♥ Tell me your Story ♥
Once Upon a Nightmare...• « Oh, il est magnifique ! Ces grands yeux clairs, ces jolis cheveux blonds ! On dirait un ange, ce sera sûrement un ange ! »Oui j'aurais sûrement été un Ange, un exemple même de douceur et de bonté, un enfant du Ciel, celui que tout le monde attendait. Je l'aurais sûrement été si les mots que ma mère prononçait m'avaient été destinés. La venue de mon frère semblait ne pas l'avoir faite souffrir, il paraît que seuls ses longs cheveux soyeux collaient à son front, ses traits étaient tirés mais infiniment apaisés.

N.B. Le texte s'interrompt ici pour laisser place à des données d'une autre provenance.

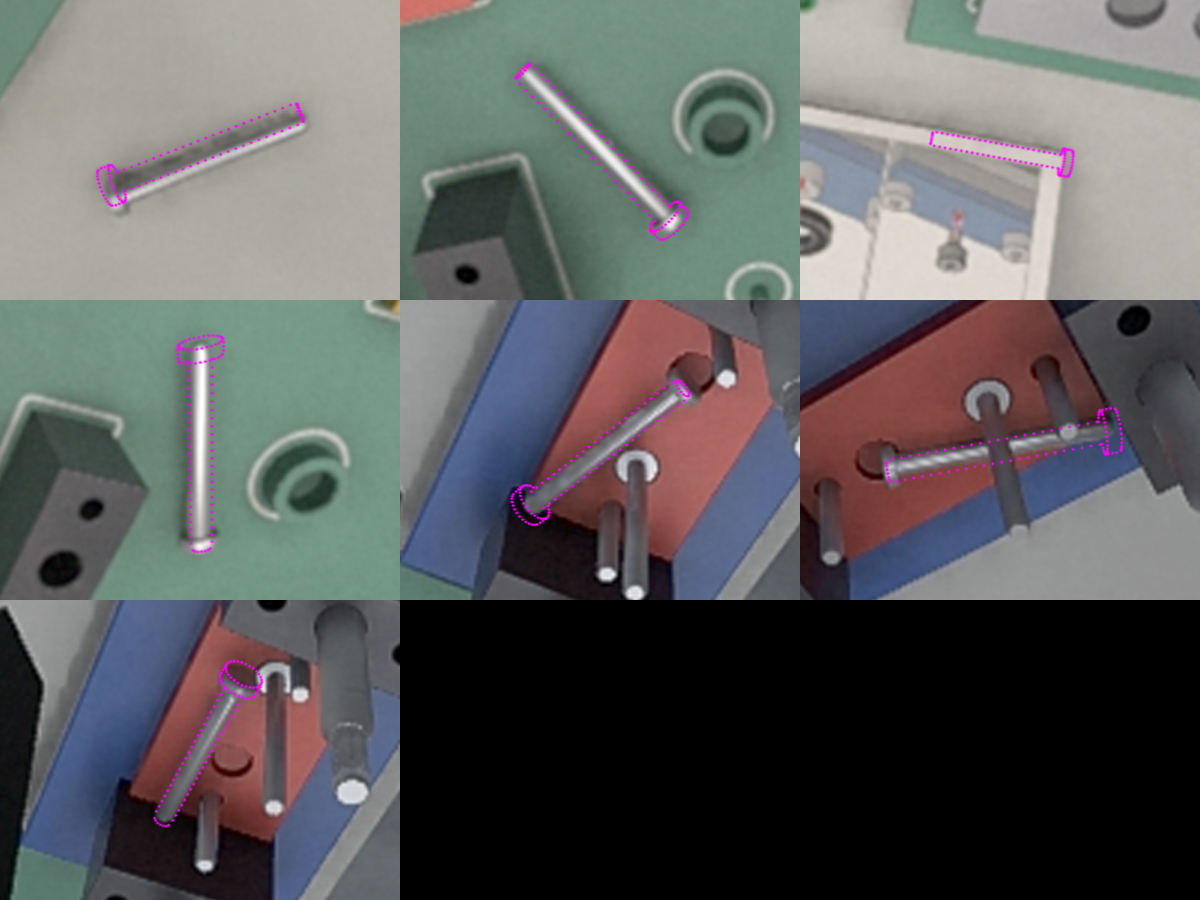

Quand ce fut mon tour de quitter le nid confortable et chaud qu'était son ventre, quelques minutes plus tard, elle poussa un long hurlement déchirant et se cambra sur le lit en enserrant le drap pour endiguer la douleur qui faisait trembler non pas seulement son bas ventre mais son corps tout entier.
Ses yeux étaient en grande partie révulsés, la souffrance déformait son visage gracieux et tout son être ne criait qu'une seule chose : «Dieu! Faites quelque chose pour retirer cette chose qui tente de sortir de mon ventre! ».
La première chose qu'on aperçut fut mes cheveux noirs, noirs comme l'encre la plus sombre, noirs comme leurs cauchemars les plus torturants, noirs comme la part d'ombres que chaque personne de ce royaume immaculé cache en soi.
Je n'ai pas crié. C'est peut-être à cause de ça que mes parents n'étaient pas sûrs que je sois vraiment en vie. Jusqu'au moment où j'ai ouvert les yeux pour les fixer. Un regard calme, tranquille, un regard qui les effraya. Un regard d'adulte ? Ils pressèrent mon petit corps pour essayer de susciter en moi une quelconque réaction, un cri, un gazouillement, n'importe quoi. Jamais il ne leur est venu à l'esprit que ne rien dire, c'est aussi écouter.
La semaine qui suivit notre naissance, notre mère nous présenta à l'illustre Reine Blanche. Celle-ci se pencha au dessus de notre berceau et nous caressa la joue tour à tour. Mon apparence semblait la troubler, elle semblait troubler tout le monde en vérité. Mes parents étaient blonds comme les blés, tout comme chaque membre de notre famille. Jusqu'à moi. Le seul point noir dans le tableau immaculé et criant de pureté. Et dans ce Royaume Blanc, le Noir était autant craint que honni.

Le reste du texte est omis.